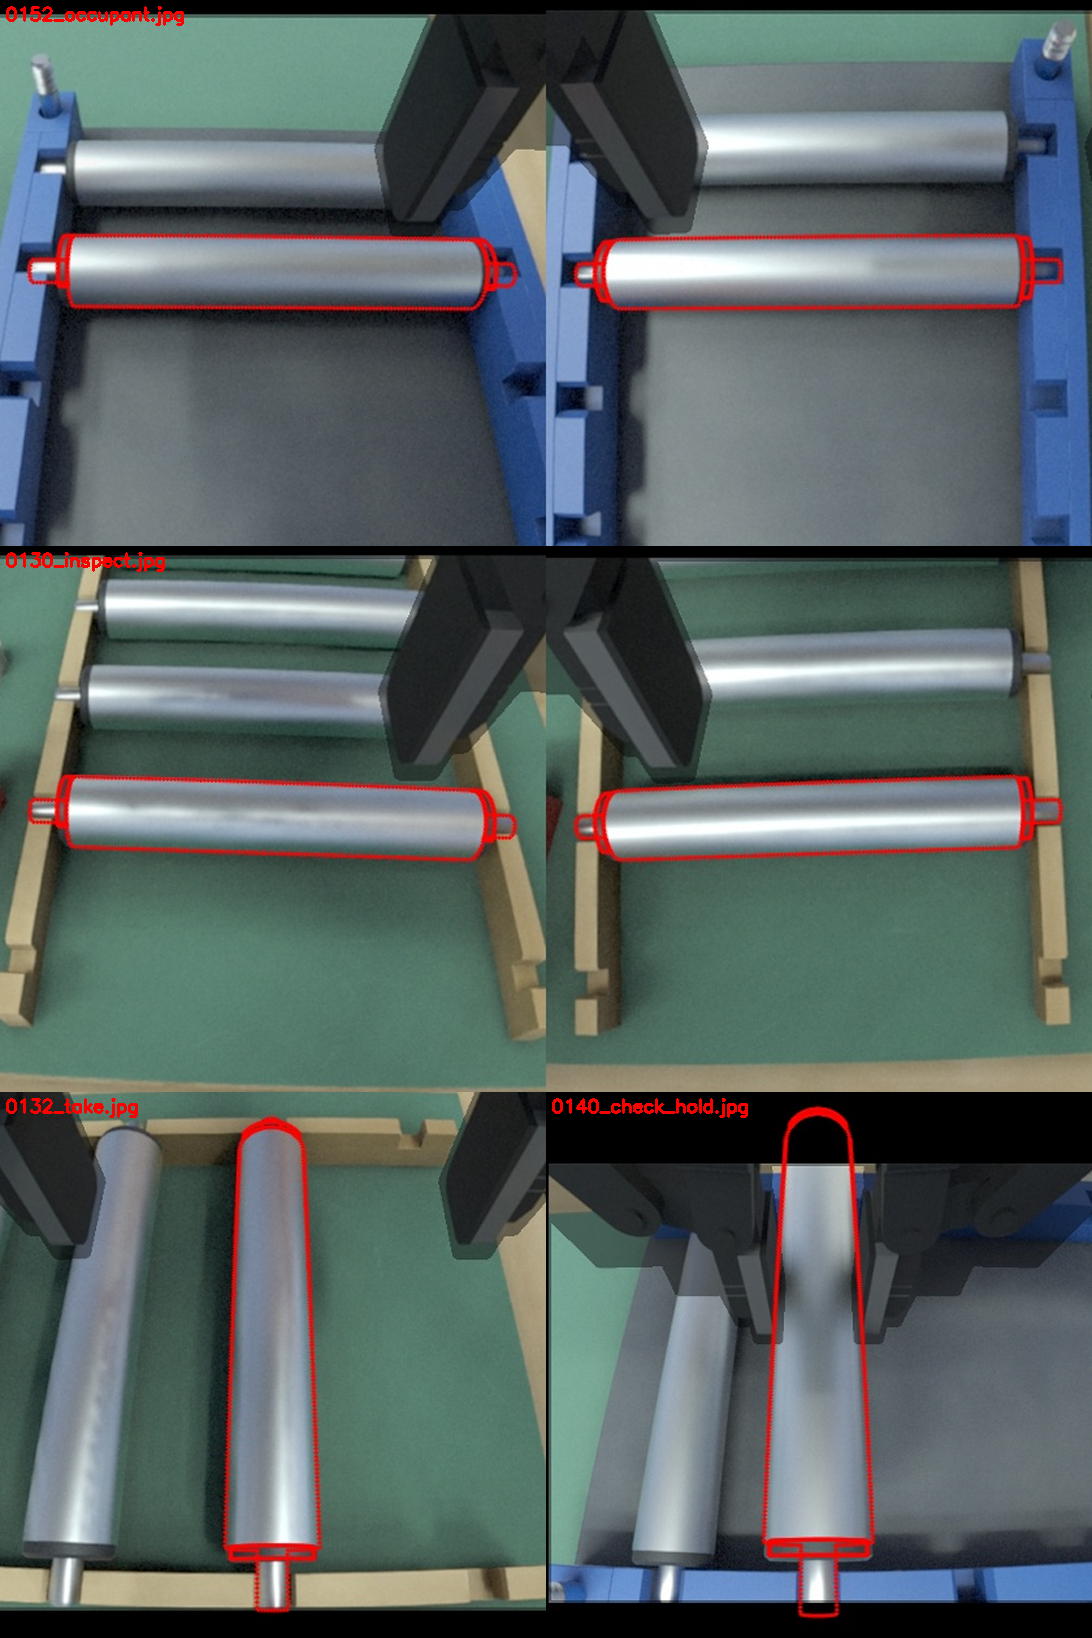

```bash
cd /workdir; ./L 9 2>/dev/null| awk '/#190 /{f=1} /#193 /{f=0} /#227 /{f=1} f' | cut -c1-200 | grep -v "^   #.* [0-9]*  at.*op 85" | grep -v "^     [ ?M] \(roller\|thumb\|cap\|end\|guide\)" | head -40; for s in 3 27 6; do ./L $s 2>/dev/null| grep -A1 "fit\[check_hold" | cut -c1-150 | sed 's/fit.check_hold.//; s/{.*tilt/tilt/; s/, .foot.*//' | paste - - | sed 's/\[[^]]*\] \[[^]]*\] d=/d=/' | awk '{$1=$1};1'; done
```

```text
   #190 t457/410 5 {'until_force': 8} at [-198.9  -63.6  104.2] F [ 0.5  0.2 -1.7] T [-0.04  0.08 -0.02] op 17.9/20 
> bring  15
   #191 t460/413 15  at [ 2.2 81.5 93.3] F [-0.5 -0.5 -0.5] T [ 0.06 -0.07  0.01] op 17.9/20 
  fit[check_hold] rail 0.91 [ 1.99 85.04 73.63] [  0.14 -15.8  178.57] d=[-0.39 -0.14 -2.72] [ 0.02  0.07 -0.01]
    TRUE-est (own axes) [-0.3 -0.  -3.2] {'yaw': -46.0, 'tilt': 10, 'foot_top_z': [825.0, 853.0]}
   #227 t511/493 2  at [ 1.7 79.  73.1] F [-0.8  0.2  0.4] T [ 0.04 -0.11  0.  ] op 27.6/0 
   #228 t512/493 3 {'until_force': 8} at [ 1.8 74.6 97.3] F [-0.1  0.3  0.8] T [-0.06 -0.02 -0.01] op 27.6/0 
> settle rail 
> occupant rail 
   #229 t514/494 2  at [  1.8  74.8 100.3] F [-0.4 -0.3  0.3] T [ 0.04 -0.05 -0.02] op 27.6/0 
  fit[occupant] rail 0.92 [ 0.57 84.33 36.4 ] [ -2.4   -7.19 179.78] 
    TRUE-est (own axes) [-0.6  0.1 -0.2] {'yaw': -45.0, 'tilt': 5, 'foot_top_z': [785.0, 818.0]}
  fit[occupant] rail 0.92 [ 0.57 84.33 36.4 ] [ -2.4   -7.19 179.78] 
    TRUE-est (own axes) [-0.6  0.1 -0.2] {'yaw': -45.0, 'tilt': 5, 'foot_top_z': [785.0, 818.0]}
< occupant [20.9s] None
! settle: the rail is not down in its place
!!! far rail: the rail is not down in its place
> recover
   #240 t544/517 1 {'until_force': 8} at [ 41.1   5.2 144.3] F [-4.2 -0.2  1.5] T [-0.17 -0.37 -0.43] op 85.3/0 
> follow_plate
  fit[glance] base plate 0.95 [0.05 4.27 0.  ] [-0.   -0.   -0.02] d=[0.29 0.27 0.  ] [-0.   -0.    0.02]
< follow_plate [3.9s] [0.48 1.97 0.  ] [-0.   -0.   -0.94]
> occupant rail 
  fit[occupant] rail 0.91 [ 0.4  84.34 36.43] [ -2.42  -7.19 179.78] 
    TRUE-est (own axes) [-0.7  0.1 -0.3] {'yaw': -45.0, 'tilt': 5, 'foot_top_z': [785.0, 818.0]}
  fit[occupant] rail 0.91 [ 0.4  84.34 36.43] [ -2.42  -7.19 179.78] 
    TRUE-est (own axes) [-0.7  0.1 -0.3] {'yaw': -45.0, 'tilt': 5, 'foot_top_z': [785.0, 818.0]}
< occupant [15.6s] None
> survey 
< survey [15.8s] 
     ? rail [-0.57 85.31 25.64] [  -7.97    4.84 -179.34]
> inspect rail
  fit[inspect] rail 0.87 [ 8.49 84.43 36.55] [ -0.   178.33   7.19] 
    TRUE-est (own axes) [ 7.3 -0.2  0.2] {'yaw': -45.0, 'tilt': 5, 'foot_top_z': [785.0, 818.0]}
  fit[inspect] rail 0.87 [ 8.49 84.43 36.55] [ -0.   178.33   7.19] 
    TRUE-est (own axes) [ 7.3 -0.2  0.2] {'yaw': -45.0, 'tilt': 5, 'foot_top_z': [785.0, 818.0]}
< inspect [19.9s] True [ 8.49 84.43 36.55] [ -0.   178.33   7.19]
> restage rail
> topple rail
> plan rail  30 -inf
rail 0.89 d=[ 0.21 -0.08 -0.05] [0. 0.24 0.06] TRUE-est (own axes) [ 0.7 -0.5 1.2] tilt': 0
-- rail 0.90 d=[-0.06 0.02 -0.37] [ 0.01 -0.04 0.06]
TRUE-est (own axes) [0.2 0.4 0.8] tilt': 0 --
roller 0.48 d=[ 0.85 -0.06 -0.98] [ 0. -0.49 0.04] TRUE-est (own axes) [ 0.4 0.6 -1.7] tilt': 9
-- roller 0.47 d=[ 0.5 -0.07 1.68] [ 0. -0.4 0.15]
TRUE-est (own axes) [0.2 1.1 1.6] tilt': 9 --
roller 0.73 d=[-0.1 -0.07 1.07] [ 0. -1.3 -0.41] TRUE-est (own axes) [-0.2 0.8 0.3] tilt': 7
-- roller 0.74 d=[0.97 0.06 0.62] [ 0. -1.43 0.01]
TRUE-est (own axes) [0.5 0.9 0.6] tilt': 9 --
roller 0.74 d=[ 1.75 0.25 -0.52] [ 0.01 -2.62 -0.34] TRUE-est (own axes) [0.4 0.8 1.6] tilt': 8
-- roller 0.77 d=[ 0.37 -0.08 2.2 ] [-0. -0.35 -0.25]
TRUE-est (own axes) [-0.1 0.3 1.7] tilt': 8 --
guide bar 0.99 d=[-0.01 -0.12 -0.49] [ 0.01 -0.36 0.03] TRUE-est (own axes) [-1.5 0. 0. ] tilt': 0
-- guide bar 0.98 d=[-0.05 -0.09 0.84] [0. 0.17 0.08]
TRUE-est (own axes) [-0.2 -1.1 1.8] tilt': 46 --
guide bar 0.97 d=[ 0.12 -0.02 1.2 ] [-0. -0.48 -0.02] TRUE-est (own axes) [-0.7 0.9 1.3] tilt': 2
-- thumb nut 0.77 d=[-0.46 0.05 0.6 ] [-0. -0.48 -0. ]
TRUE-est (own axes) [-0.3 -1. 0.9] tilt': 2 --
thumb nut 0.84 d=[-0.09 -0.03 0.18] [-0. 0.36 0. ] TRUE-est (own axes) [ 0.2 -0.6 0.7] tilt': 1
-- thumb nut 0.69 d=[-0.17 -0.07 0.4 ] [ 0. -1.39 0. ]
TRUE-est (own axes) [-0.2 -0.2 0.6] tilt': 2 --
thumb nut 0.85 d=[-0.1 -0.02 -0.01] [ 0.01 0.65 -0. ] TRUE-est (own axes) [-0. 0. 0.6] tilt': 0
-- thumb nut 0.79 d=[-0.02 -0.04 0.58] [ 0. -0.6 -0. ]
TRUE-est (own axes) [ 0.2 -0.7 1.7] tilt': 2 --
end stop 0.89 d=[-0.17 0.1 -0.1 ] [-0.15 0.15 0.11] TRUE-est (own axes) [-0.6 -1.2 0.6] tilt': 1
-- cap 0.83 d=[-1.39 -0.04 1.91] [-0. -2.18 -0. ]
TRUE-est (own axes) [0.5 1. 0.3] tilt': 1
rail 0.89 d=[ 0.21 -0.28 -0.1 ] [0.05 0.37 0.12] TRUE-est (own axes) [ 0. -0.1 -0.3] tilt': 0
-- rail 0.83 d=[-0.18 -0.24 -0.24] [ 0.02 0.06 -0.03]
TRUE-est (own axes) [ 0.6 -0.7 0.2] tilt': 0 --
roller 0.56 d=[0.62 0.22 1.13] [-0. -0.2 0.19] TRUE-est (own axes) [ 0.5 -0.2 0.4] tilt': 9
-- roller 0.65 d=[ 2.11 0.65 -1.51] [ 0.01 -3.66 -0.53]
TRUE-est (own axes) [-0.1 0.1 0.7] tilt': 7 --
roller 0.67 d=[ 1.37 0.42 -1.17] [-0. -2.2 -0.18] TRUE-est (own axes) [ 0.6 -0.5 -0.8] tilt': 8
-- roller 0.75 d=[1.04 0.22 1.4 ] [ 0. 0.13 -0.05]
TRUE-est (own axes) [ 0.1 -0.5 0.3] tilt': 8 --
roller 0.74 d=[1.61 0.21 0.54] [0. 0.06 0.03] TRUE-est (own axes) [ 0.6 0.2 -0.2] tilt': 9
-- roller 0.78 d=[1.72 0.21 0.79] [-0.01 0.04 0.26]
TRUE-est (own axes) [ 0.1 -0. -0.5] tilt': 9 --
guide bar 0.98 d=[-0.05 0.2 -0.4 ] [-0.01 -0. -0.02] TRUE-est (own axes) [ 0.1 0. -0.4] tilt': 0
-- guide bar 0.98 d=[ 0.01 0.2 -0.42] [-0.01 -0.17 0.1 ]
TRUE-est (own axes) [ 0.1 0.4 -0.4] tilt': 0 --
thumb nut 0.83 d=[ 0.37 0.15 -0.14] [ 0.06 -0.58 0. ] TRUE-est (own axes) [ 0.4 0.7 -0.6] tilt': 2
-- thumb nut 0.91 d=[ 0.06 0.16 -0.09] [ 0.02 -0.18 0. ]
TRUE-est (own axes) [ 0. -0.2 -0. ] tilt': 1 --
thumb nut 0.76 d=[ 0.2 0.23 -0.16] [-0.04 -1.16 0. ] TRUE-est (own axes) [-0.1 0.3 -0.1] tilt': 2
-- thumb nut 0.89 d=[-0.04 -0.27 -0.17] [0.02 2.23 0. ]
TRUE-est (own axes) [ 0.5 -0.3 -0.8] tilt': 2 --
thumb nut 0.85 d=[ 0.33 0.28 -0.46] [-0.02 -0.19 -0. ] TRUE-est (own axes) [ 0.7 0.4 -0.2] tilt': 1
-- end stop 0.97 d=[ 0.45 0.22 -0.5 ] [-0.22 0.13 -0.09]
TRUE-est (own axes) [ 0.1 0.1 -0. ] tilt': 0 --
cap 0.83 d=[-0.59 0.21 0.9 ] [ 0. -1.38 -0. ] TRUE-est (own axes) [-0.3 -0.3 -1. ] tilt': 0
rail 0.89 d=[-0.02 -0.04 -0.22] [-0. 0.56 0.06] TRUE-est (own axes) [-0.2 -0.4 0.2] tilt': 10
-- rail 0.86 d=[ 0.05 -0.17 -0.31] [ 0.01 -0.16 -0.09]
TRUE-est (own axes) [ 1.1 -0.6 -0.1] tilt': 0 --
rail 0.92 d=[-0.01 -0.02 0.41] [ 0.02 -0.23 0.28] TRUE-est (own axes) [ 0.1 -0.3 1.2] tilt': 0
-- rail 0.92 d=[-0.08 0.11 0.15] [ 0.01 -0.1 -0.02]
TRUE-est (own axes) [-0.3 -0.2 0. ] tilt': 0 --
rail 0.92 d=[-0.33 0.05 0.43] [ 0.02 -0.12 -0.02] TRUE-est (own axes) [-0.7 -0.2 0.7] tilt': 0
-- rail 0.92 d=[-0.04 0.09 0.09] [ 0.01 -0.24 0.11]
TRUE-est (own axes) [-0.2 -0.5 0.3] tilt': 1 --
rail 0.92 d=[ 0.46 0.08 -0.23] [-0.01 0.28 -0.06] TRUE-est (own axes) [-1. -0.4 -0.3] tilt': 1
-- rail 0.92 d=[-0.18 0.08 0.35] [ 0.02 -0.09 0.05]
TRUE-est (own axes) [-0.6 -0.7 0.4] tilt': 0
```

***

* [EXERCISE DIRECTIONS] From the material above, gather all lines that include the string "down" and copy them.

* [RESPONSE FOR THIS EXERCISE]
! settle: the rail is not down in its place
!!! far rail: the rail is not down in its place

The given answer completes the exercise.